A research design refers to how you go about conducting your research. The choice of a research strategy is largely determined by the type of research question, the available means, and the units of analysis. Most introductory text books (including the one written by Earl Babbie, which is used at this faculty) do not distinguish clearly between research designs and data collection methods.
Research designs that can be used to explain things can be broadly categorised as either (quasi-)experimental, and as non-experimental. Within these two broad categories there are several sub-categories, depending on factors such as the number of groups analysed, the number of times each case is observed, and the number of cases.
(Quasi-)Experimental designs
Experimental designs refer to the broad category of research designs that involves at least two groups, administering a treatment and observing the consequences. Within this category, various sub-categories exist, depending on:
- How many groups are examined. A two-group design involves one control group and one treatment group. A factorial design involves several treatment groups, relating to different independent variables and different levels of these variables.
- How subjects are allocated to different groups. In true experiments, subjects are allocated to different groups on the basis of random assignment. In quasi-experiments, subjects are not allocated to different groups on the basis of random assignment.
- How many times the groups are observed. In post-test only designs, observations are only made after the treatment is administered. In pre-test post-test designs, observations are made both before and after the treatment is administered. When a series of observations are made before and/or after the treatment the design is even more complex.
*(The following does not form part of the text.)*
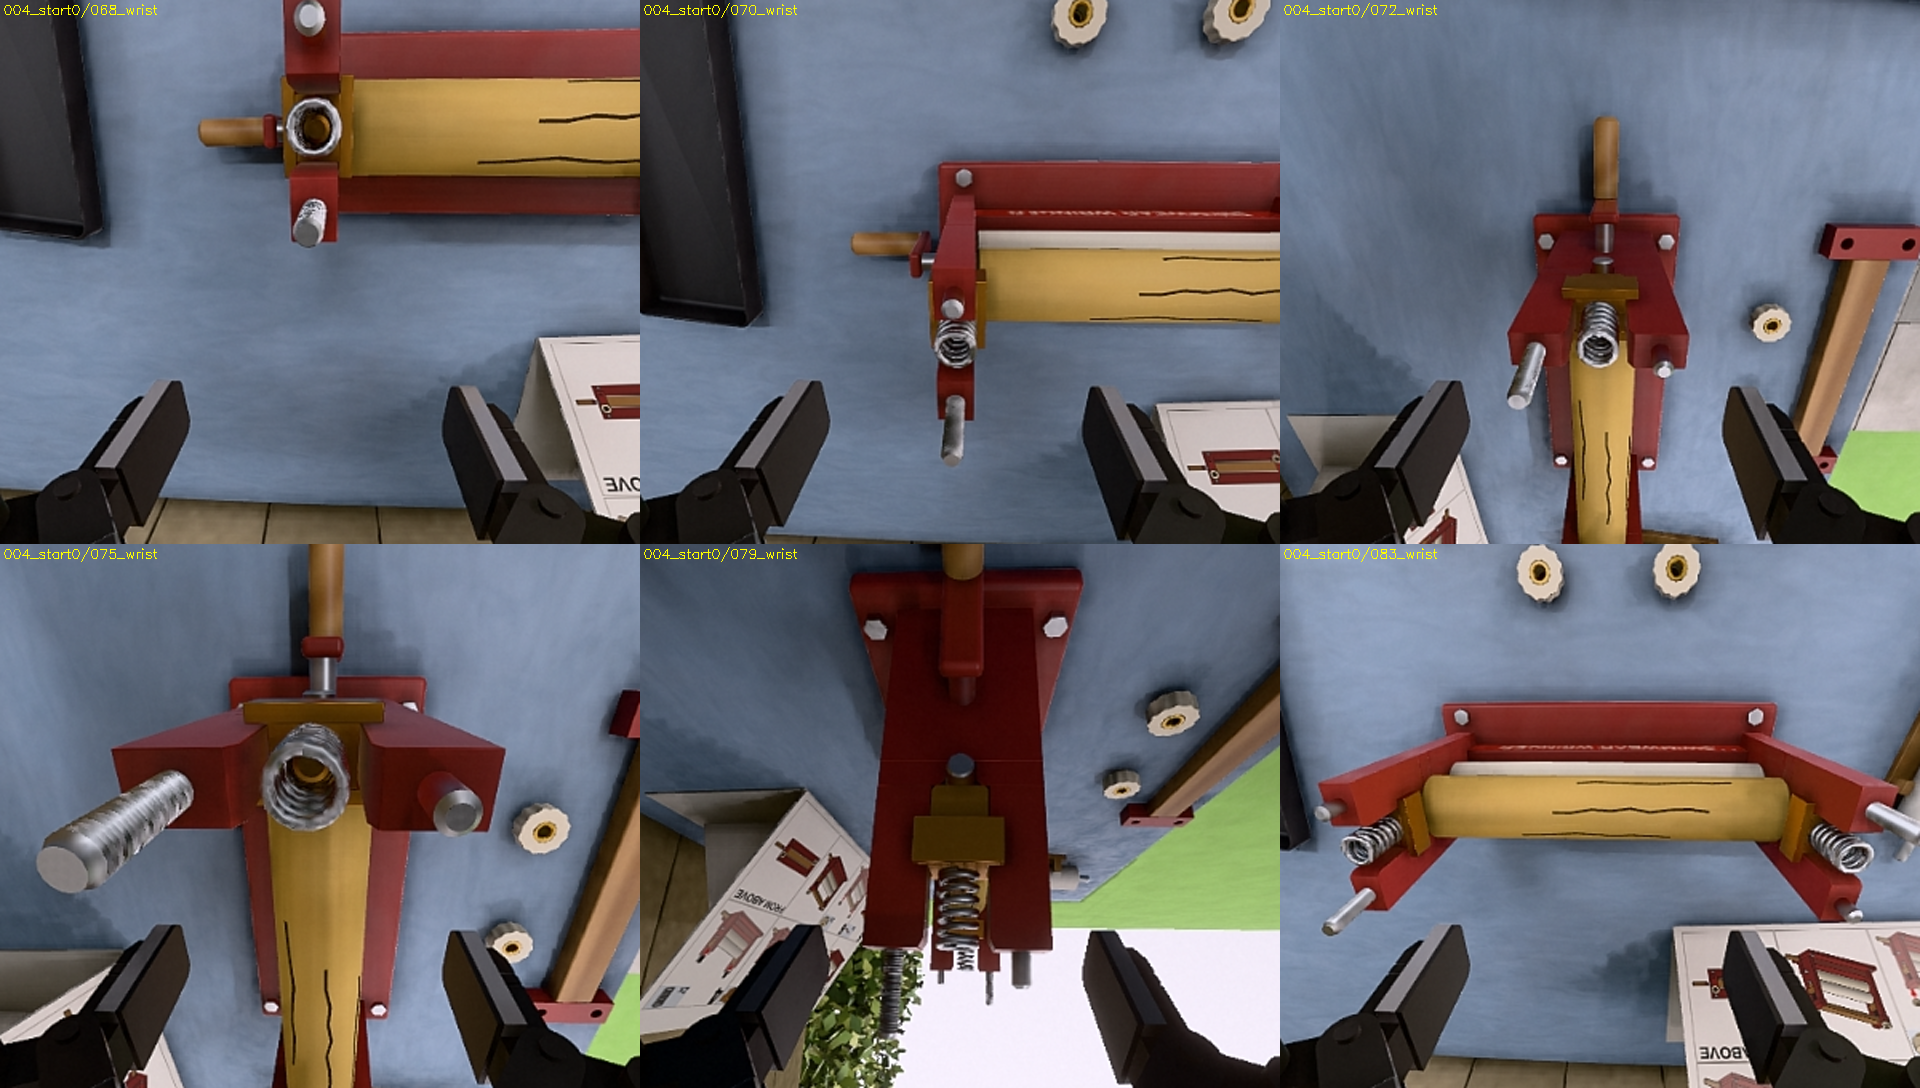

Experiments (preferably using random assignment) are generally the best way to make valid causal inferences; however, many research questions are not amenable to experiments and the external validity of experiments is disputed.
Non-experimental designs
Non-experimental designs involve making observations with a single group. Within this category, various sub-categories exist, depending on:
- How many cases are studied. Quantitative non-experimental designs involve a large number of cases, often chosen by random selection, are also called ‘correlational designs’; qualitative designs involve a small number of cases or a single case.
- The number of time points at which observations are made. In cross-sectional designs observations are made at one point in time. In longitudinal designs repeated observations are made over time. Longitudinal designs can be further distinguished depending on whether the same units of observation are observed over time (panel studies), whether the same cohort is followed over time (cohort analysis) or whether only a series over random samples is used with different units of observation (trend studies).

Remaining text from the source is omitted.